Now that I am writing my thoughts down, I can see just what to do: I need to assemble evidence for and against my belief that my novel is a worthless waste of trees (by seeking feedback from my writers’ group and from an agent), think about how to make it better (it has some good points, after all), and do a “what’s the worst that can happen” scenario (if the book is really unpublishable, I can always write another one).
The way back has to be the work. the same work I planned, the work that, in my heart, I love. Goodbye, Wal-Mart greeter fantasies.
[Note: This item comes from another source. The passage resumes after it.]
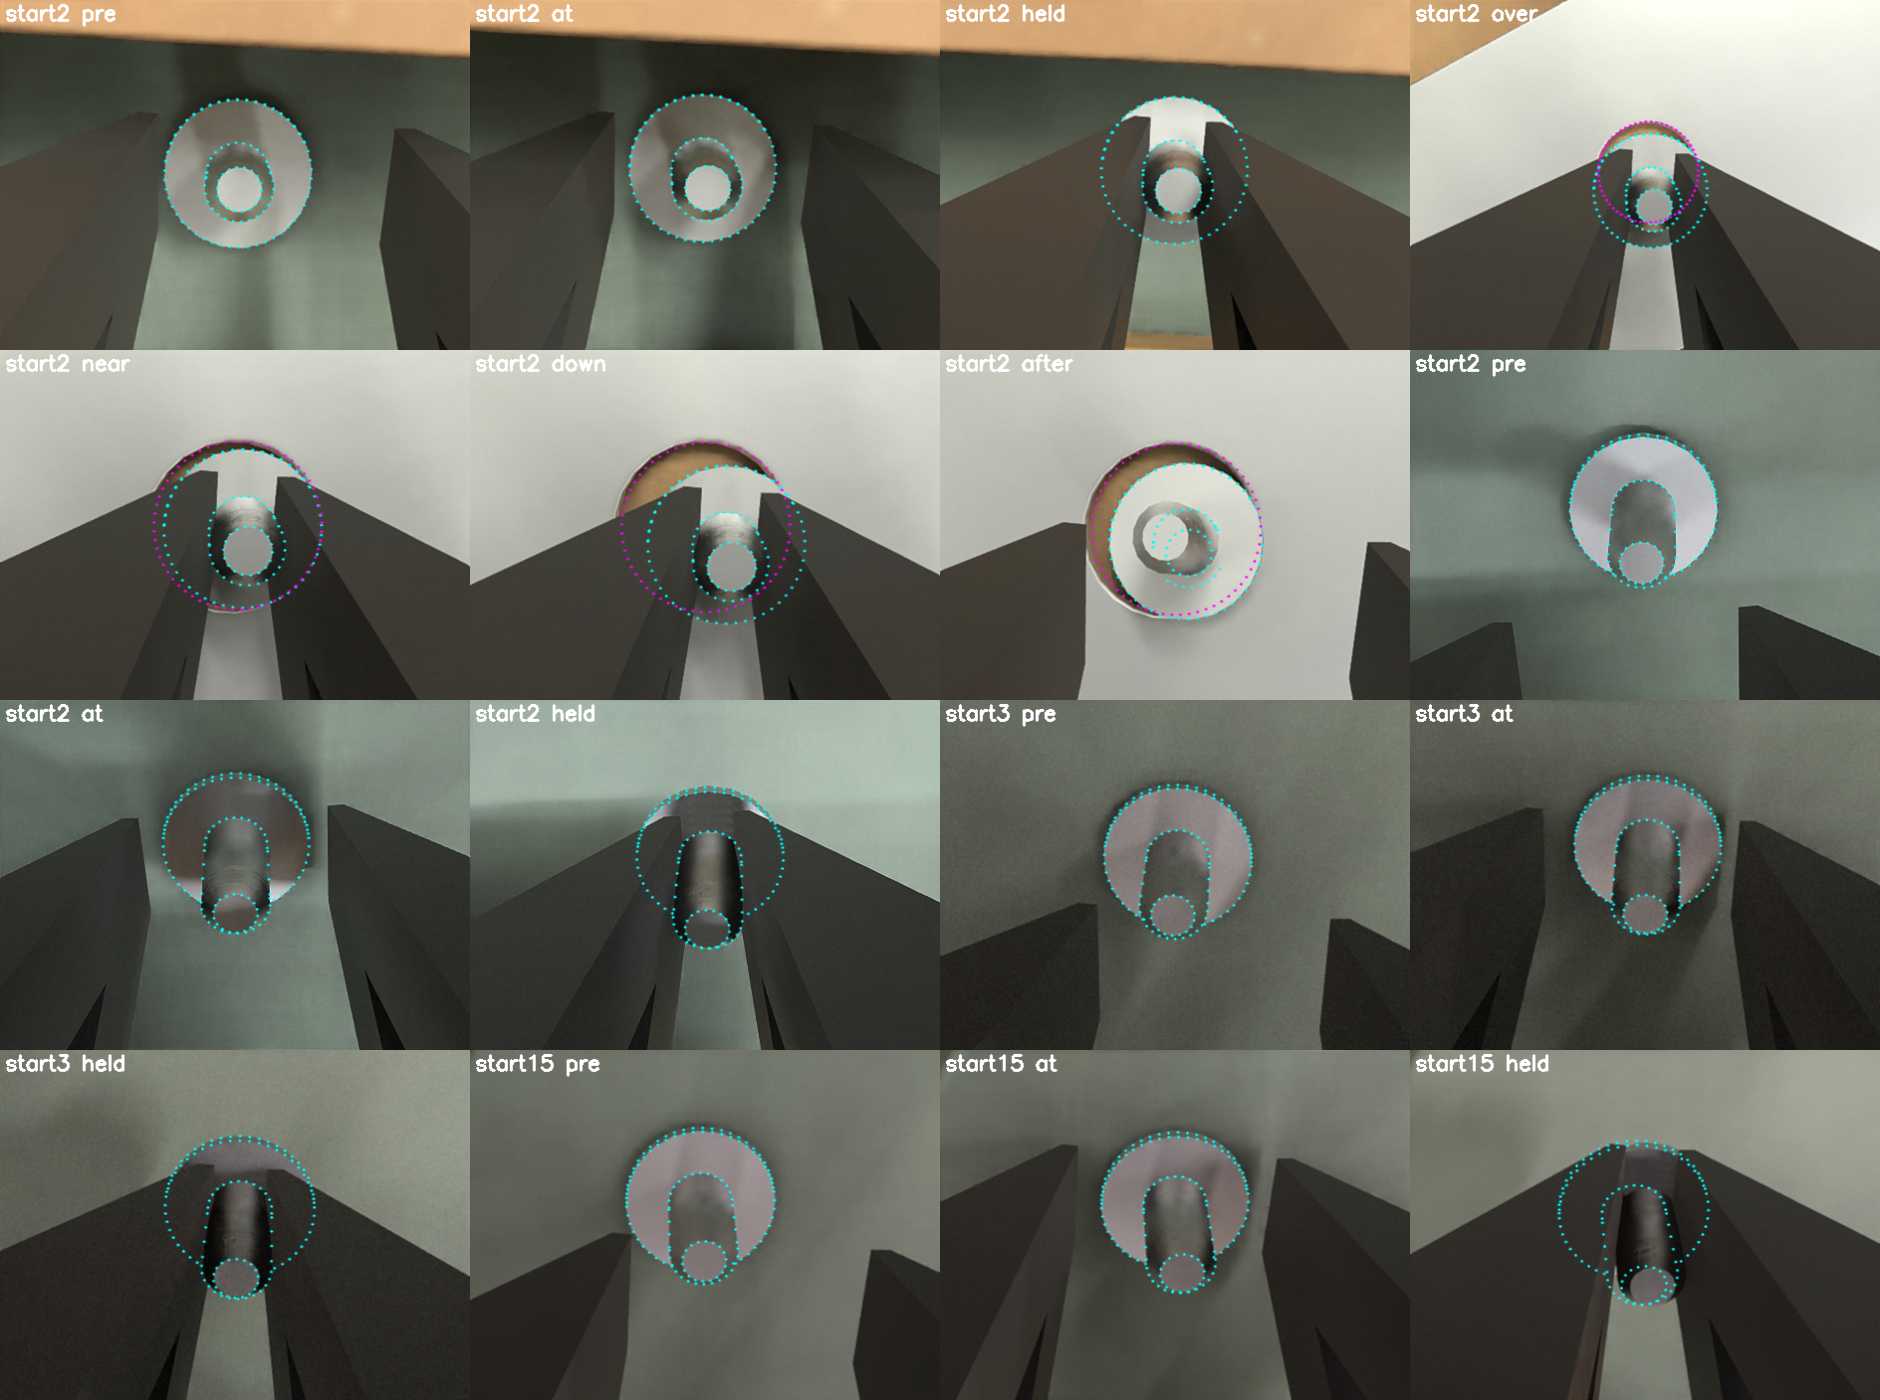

Step by step, I’m trying to ease my way back into it. At the beginning of my sabbatical, I had the ambitious plan of reading 50 young-adult novels to bring myself up to speed on the genre. Instead I’ve been reading a lot of unrelated nonfiction. I haven’t kept track, but I would guess I’ve read only about 10 young-adult novels of the sort I write.
Reading more of them -- both the good and the mediocre ones -- would give me a clearer perspective on my own project. So it’s back to the plan. I have about five more months of sabbatical, and if I want to read 40 more novels, two a week should do it. I hereby pledge to keep track both of the time I spend reading and the books I read.
Next, I need to get back to my writing. I’ll start small, doing two new pages, or three planning pages, or a chapter revision, each day. Even if I don’t know how to fix the whole book, I can figure out how to fix a page at a time. It’s not enough. It’s not the perfect life of the mind I had planned. But for now, it’s a way to start climbing out.
The Revelation
So here’s my light-bulb moment: Sabbaticals aren’t that different, at base, from ordinary life.
While anticipating my sabbatical, I imagined myself as happy all the time. After all, I put together the proposal when I was way too busy with teaching, grading, committees, and administrivia. It seemed as if lightening the load, just getting out of there, was all I needed to reach nirvana.
But of course the reality is that there are good days and bad days, even on sabbatical. In fact, research indicates that lottery winners and disaster victims are almost exactly as happy a few weeks after the big event as they were before. So are sabbatical-takers, apparently.
To my own shock, I have almost exactly the same number of productive and unproductive days as I had before. And that means that there is no nirvana, that even a year off with pay and a project I love is not enough to propel me into perfect writerly bliss.
Well, rats. But in a strange way, my newfound knowledge is heartening. The fact that the sabbatical of a lifetime is really not that different from my ordinary, busy life means I don’t have to mourn, quite so much, the fact that it must end.
Lee Tobin McClain is a professor of English and director of the master’s program in writing popular fiction at Seton Hill University, in Greensburg, Pa. She is the author of three novels for young adults.